Every estate plan will have a will. Drafting a will is the one of the first steps in basic estate planning. Even if you have a trust, you’ll have a will. If you’ve already got a will, your will will have to be redone if you want to have a living revocable trust. The will and the living trust have to “talk” back and forth to each other, so the will you have will have to be redrafted. I won’t get into the mistakes people make when they are setting up a trust and drafting a will. That’s all in the mistakes videos. Don’t forget to watch them.

Lots of people feel like they shouldn’t have to draft a will if they get a living revocable trust. When you have a living trust the will you get is a “special” type of will. It is called a “pour over will.” Drafting a will like everybody usually gets is different than drafting a pour over will. The pour over will acts as a “backstop” to the living revocable trust. It doesn’t actually distribute property, like a standard “testamentary will.”

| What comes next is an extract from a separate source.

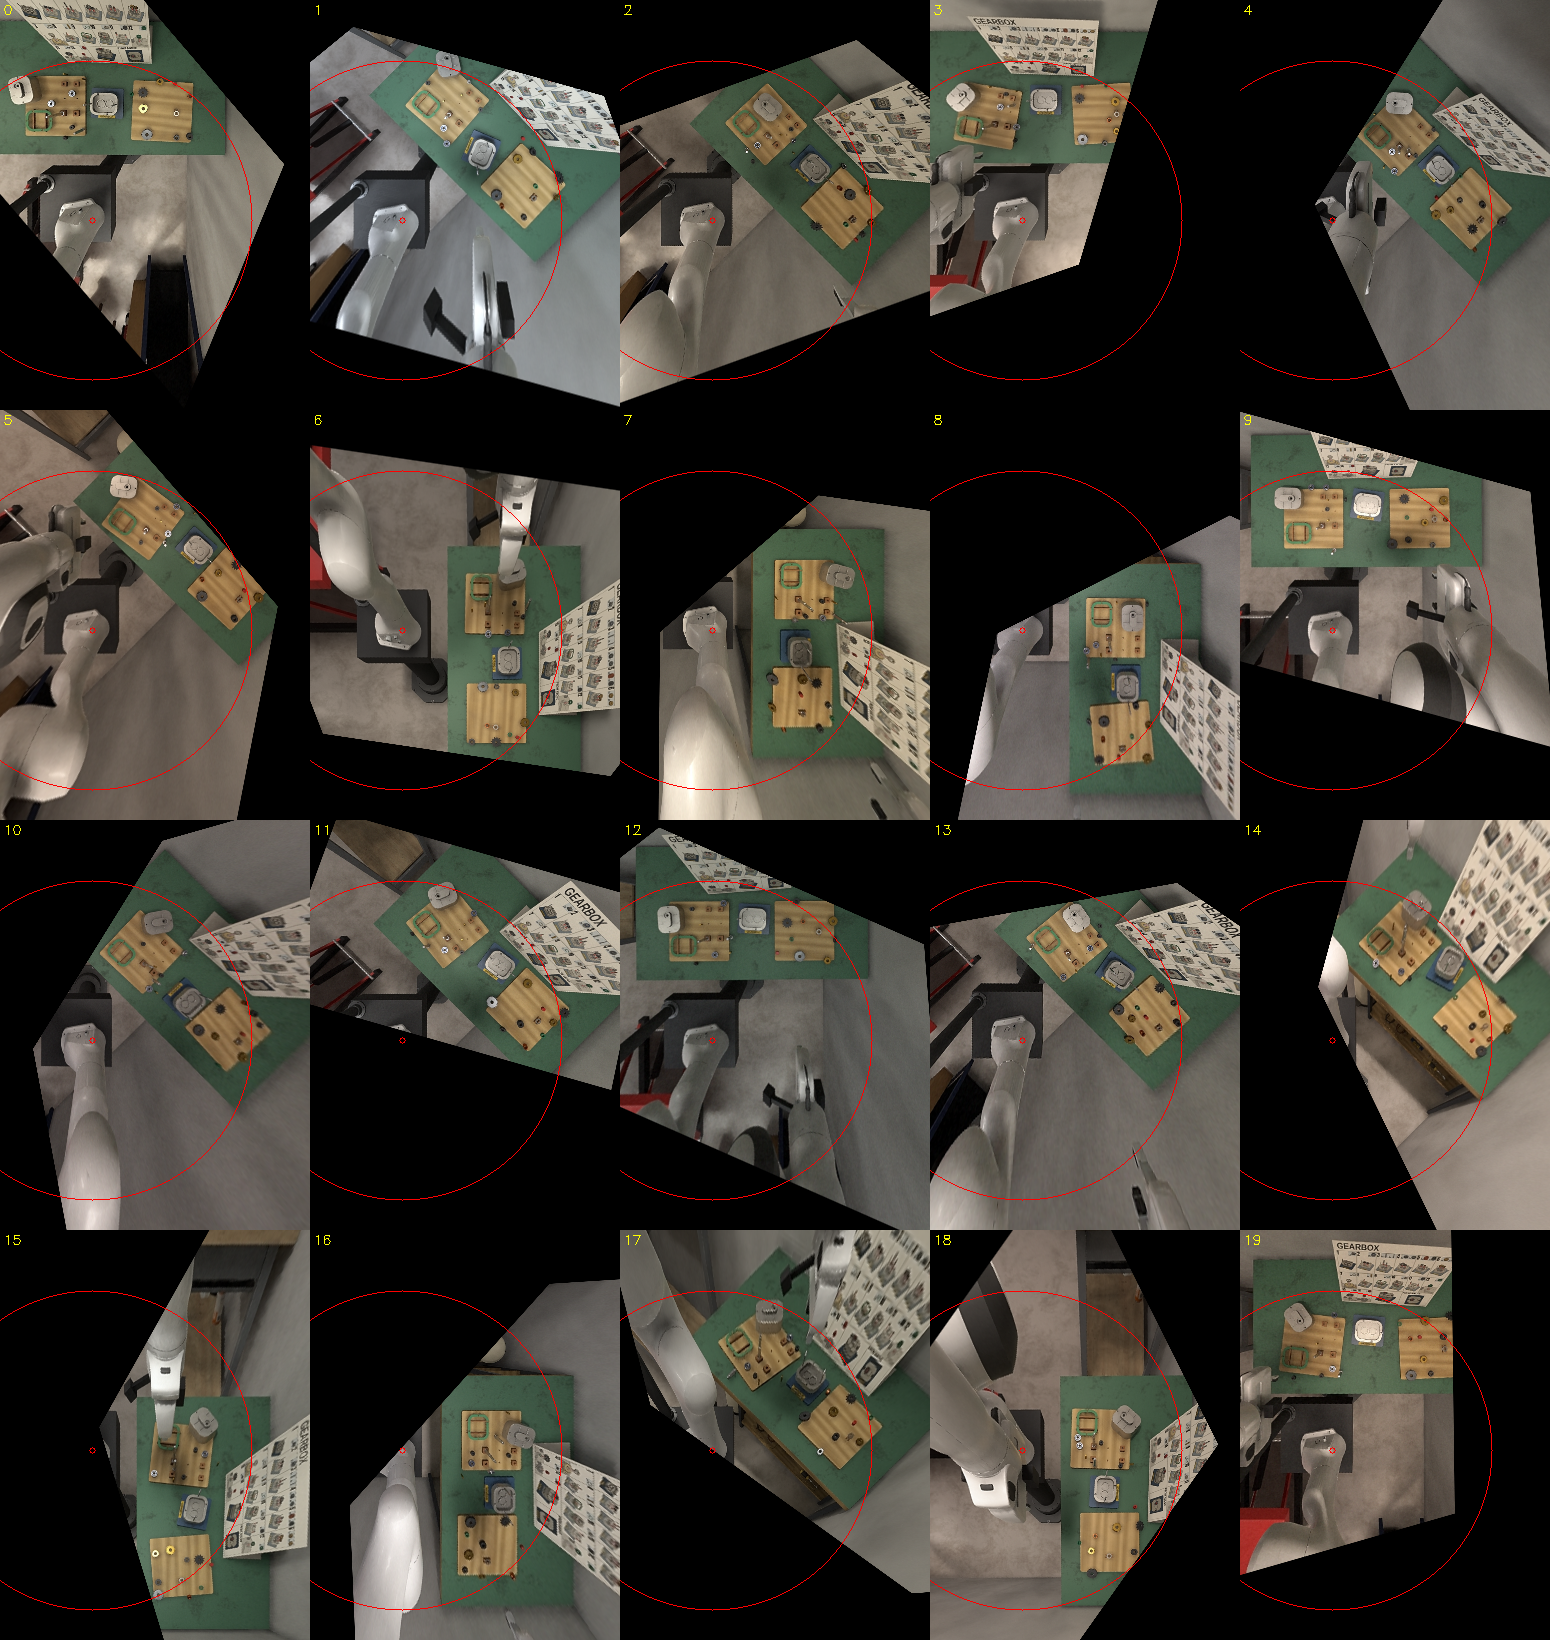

The only function of a pour over will is to facilitate probate for assets that were not put into the living revocable trust. People screw up the living trusts (see the six mistakes videos), either in the drafting or the use of the trusts, and their family ends up going through probate, just like the families that don’t have a living revocable trust. Actually, the vast majority of people that spend the big bucks setting up a trust go through probate. If the trust is drafted properly and then it is used properly, there won’t be any probate, and there won’t be any need for the pour over will. Can you see why the pour over will is only a backstop for the living revocable trust?